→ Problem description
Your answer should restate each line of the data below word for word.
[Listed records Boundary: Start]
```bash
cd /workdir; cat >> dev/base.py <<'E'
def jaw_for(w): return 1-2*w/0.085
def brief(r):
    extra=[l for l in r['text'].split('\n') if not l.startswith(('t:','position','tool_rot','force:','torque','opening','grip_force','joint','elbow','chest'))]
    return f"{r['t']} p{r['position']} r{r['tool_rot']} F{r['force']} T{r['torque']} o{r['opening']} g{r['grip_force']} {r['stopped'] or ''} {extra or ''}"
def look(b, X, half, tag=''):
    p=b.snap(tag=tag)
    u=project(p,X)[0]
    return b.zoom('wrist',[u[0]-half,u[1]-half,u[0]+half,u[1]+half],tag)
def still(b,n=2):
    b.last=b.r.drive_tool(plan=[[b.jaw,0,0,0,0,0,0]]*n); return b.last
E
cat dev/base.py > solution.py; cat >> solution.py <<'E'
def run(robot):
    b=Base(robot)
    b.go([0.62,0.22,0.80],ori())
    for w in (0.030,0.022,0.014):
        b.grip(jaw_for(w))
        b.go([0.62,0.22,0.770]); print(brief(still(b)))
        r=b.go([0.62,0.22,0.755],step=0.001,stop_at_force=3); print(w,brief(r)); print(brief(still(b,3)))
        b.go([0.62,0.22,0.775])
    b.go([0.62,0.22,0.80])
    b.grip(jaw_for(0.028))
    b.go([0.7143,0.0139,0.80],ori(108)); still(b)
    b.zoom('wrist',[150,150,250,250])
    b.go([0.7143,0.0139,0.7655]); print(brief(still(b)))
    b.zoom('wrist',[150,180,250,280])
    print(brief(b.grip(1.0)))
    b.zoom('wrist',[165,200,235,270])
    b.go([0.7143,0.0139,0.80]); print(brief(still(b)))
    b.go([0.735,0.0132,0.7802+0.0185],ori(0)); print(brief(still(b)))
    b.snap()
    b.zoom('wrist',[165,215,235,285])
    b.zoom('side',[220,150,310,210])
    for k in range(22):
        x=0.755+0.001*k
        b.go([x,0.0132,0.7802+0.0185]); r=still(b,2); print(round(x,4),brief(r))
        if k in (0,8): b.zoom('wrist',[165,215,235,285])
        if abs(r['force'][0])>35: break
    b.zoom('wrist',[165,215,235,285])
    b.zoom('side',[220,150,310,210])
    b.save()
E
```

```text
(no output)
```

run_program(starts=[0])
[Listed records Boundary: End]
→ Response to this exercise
```bash
cd /workdir; cat >> dev/base.py <<'E'
def jaw_for(w): return 1-2*w/0.085
def brief(r):
    extra=[l for l in r['text'].split('\n') if not l.startswith(('t:','position','tool_rot','force:','torque','opening','grip_force','joint','elbow','chest'))]
    return f"{r['t']} p{r['position']} r{r['tool_rot']} F{r['force']} T{r['torque']} o{r['opening']} g{r['grip_force']} {r['stopped'] or ''} {extra or ''}"
def look(b, X, half, tag=''):
    p=b.snap(tag=tag)
    u=project(p,X)[0]
    return b.zoom('wrist',[u[0]-half,u[1]-half,u[0]+half,u[1]+half],tag)
def still(b,n=2):
    b.last=b.r.drive_tool(plan=[[b.jaw,0,0,0,0,0,0]]*n); return b.last
E
cat dev/base.py > solution.py; cat >> solution.py <<'E'
def run(robot):
    b=Base(robot)
    b.go([0.62,0.22,0.80],ori())
    for w in (0.030,0.022,0.014):
        b.grip(jaw_for(w))
        b.go([0.62,0.22,0.770]); print(brief(still(b)))
        r=b.go([0.62,0.22,0.755],step=0.001,stop_at_force=3); print(w,brief(r)); print(brief(still(b,3)))
        b.go([0.62,0.22,0.775])
    b.go([0.62,0.22,0.80])
    b.grip(jaw_for(0.028))
    b.go([0.7143,0.0139,0.80],ori(108)); still(b)
    b.zoom('wrist',[150,150,250,250])
    b.go([0.7143,0.0139,0.7655]); print(brief(still(b)))
    b.zoom('wrist',[150,180,250,280])
    print(brief(b.grip(1.0)))
    b.zoom('wrist',[165,200,235,270])
    b.go([0.7143,0.0139,0.80]); print(brief(still(b)))
    b.go([0.735,0.0132,0.7802+0.0185],ori(0)); print(brief(still(b)))
    b.snap()
    b.zoom('wrist',[165,215,235,285])
    b.zoom('side',[220,150,310,210])
    for k in range(22):
        x=0.755+0.001*k
        b.go([x,0.0132,0.7802+0.0185]); r=still(b,2); print(round(x,4),brief(r))
        if k in (0,8): b.zoom('wrist',[165,215,235,285])
        if abs(r['force'][0])>35: break
    b.zoom('wrist',[165,215,235,285])
    b.zoom('side',[220,150,310,210])
    b.save()
E
```

```text
(no output)
```

run_program(starts=[0])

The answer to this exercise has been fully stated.